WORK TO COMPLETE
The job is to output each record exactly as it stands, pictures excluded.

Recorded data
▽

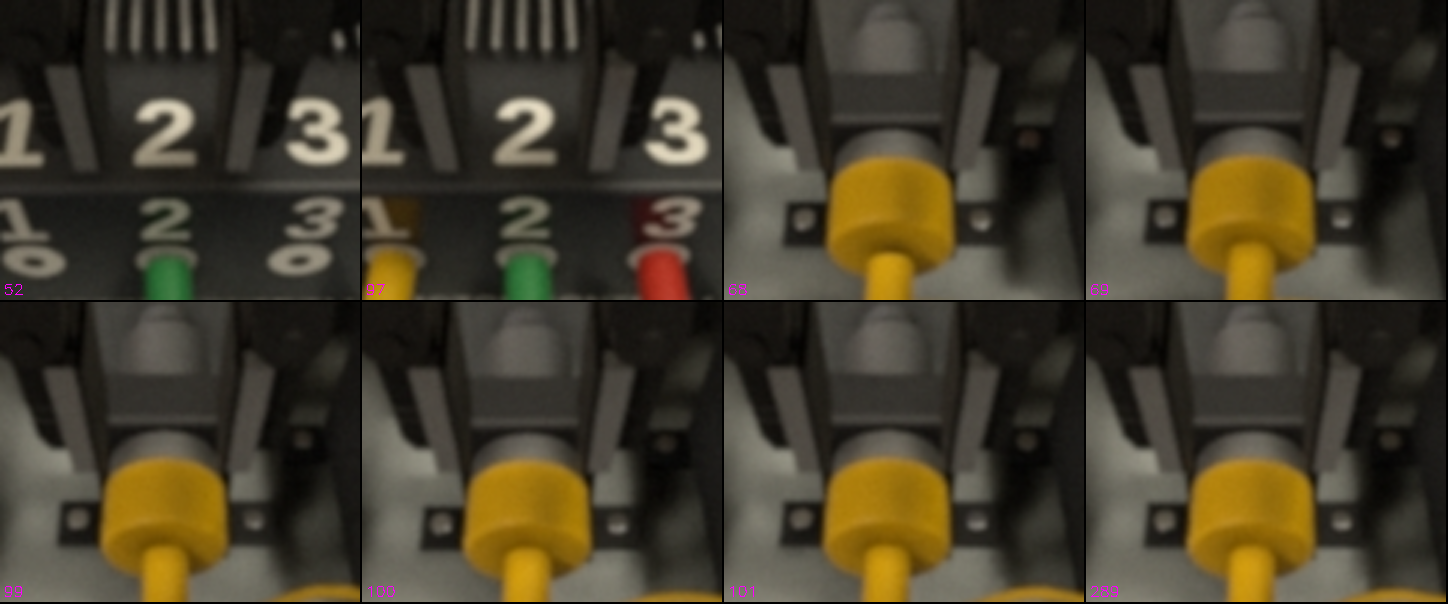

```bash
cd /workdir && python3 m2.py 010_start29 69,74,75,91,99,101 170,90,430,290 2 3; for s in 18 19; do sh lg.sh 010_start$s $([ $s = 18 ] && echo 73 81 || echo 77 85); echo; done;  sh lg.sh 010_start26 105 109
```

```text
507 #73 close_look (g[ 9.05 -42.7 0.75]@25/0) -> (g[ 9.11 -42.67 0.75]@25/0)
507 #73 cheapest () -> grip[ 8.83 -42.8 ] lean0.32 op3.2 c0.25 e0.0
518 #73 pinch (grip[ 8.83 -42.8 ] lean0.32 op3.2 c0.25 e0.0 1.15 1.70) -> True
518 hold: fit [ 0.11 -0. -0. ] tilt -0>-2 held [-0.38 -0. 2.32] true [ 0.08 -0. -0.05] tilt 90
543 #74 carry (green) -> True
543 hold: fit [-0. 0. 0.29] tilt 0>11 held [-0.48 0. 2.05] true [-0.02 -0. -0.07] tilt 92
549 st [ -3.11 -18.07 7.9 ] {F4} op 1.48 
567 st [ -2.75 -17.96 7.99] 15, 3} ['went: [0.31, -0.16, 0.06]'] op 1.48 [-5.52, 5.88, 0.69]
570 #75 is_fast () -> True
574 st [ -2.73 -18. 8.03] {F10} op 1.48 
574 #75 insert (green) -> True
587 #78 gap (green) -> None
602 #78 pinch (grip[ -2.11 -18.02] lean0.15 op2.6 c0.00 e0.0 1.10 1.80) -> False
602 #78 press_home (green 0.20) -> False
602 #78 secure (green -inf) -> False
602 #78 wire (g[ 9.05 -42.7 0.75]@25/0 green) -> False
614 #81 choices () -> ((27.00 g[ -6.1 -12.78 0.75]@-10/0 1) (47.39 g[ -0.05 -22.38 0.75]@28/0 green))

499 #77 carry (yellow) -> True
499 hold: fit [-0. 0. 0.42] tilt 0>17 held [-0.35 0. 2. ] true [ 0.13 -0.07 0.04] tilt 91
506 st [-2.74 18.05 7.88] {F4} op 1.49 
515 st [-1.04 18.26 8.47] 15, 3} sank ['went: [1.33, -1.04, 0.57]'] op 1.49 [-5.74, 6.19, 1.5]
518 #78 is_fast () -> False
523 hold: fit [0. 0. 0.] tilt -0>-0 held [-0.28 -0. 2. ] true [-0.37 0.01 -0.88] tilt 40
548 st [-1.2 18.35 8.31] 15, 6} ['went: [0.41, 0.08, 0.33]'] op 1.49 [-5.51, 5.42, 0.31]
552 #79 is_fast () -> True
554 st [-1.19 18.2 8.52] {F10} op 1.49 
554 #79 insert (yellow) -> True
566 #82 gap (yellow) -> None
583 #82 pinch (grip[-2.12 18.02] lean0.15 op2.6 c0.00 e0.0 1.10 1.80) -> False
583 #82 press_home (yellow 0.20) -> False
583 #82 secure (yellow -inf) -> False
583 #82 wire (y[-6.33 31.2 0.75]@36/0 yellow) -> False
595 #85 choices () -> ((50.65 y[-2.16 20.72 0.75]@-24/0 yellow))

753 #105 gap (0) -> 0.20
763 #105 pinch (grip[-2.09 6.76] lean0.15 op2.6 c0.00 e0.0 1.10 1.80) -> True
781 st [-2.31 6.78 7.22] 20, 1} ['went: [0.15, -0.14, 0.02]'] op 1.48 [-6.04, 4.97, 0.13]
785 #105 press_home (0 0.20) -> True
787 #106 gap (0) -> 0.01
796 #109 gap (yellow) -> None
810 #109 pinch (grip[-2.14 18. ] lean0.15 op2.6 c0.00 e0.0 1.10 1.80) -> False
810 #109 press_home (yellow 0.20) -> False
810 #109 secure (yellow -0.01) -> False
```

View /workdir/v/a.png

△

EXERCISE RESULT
```bash
cd /workdir && python3 m2.py 010_start29 69,74,75,91,99,101 170,90,430,290 2 3; for s in 18 19; do sh lg.sh 010_start$s $([ $s = 18 ] && echo 73 81 || echo 77 85); echo; done;  sh lg.sh 010_start26 105 109
```

```text
507 #73 close_look (g[ 9.05 -42.7 0.75]@25/0) -> (g[ 9.11 -42.67 0.75]@25/0)
507 #73 cheapest () -> grip[ 8.83 -42.8 ] lean0.32 op3.2 c0.25 e0.0
518 #73 pinch (grip[ 8.83 -42.8 ] lean0.32 op3.2 c0.25 e0.0 1.15 1.70) -> True
518 hold: fit [ 0.11 -0. -0. ] tilt -0>-2 held [-0.38 -0. 2.32] true [ 0.08 -0. -0.05] tilt 90
543 #74 carry (green) -> True
543 hold: fit [-0. 0. 0.29] tilt 0>11 held [-0.48 0. 2.05] true [-0.02 -0. -0.07] tilt 92
549 st [ -3.11 -18.07 7.9 ] {F4} op 1.48 
567 st [ -2.75 -17.96 7.99] 15, 3} ['went: [0.31, -0.16, 0.06]'] op 1.48 [-5.52, 5.88, 0.69]
570 #75 is_fast () -> True
574 st [ -2.73 -18. 8.03] {F10} op 1.48 
574 #75 insert (green) -> True
587 #78 gap (green) -> None
602 #78 pinch (grip[ -2.11 -18.02] lean0.15 op2.6 c0.00 e0.0 1.10 1.80) -> False
602 #78 press_home (green 0.20) -> False
602 #78 secure (green -inf) -> False
602 #78 wire (g[ 9.05 -42.7 0.75]@25/0 green) -> False
614 #81 choices () -> ((27.00 g[ -6.1 -12.78 0.75]@-10/0 1) (47.39 g[ -0.05 -22.38 0.75]@28/0 green))

499 #77 carry (yellow) -> True
499 hold: fit [-0. 0. 0.42] tilt 0>17 held [-0.35 0. 2. ] true [ 0.13 -0.07 0.04] tilt 91
506 st [-2.74 18.05 7.88] {F4} op 1.49 
515 st [-1.04 18.26 8.47] 15, 3} sank ['went: [1.33, -1.04, 0.57]'] op 1.49 [-5.74, 6.19, 1.5]
518 #78 is_fast () -> False
523 hold: fit [0. 0. 0.] tilt -0>-0 held [-0.28 -0. 2. ] true [-0.37 0.01 -0.88] tilt 40
548 st [-1.2 18.35 8.31] 15, 6} ['went: [0.41, 0.08, 0.33]'] op 1.49 [-5.51, 5.42, 0.31]
552 #79 is_fast () -> True
554 st [-1.19 18.2 8.52] {F10} op 1.49 
554 #79 insert (yellow) -> True
566 #82 gap (yellow) -> None
583 #82 pinch (grip[-2.12 18.02] lean0.15 op2.6 c0.00 e0.0 1.10 1.80) -> False
583 #82 press_home (yellow 0.20) -> False
583 #82 secure (yellow -inf) -> False
583 #82 wire (y[-6.33 31.2 0.75]@36/0 yellow) -> False
595 #85 choices () -> ((50.65 y[-2.16 20.72 0.75]@-24/0 yellow))

753 #105 gap (0) -> 0.20
763 #105 pinch (grip[-2.09 6.76] lean0.15 op2.6 c0.00 e0.0 1.10 1.80) -> True
781 st [-2.31 6.78 7.22] 20, 1} ['went: [0.15, -0.14, 0.02]'] op 1.48 [-6.04, 4.97, 0.13]
785 #105 press_home (0 0.20) -> True
787 #106 gap (0) -> 0.01
796 #109 gap (yellow) -> None
810 #109 pinch (grip[-2.14 18. ] lean0.15 op2.6 c0.00 e0.0 1.10 1.80) -> False
810 #109 press_home (yellow 0.20) -> False
810 #109 secure (yellow -0.01) -> False
```

View /workdir/v/a.png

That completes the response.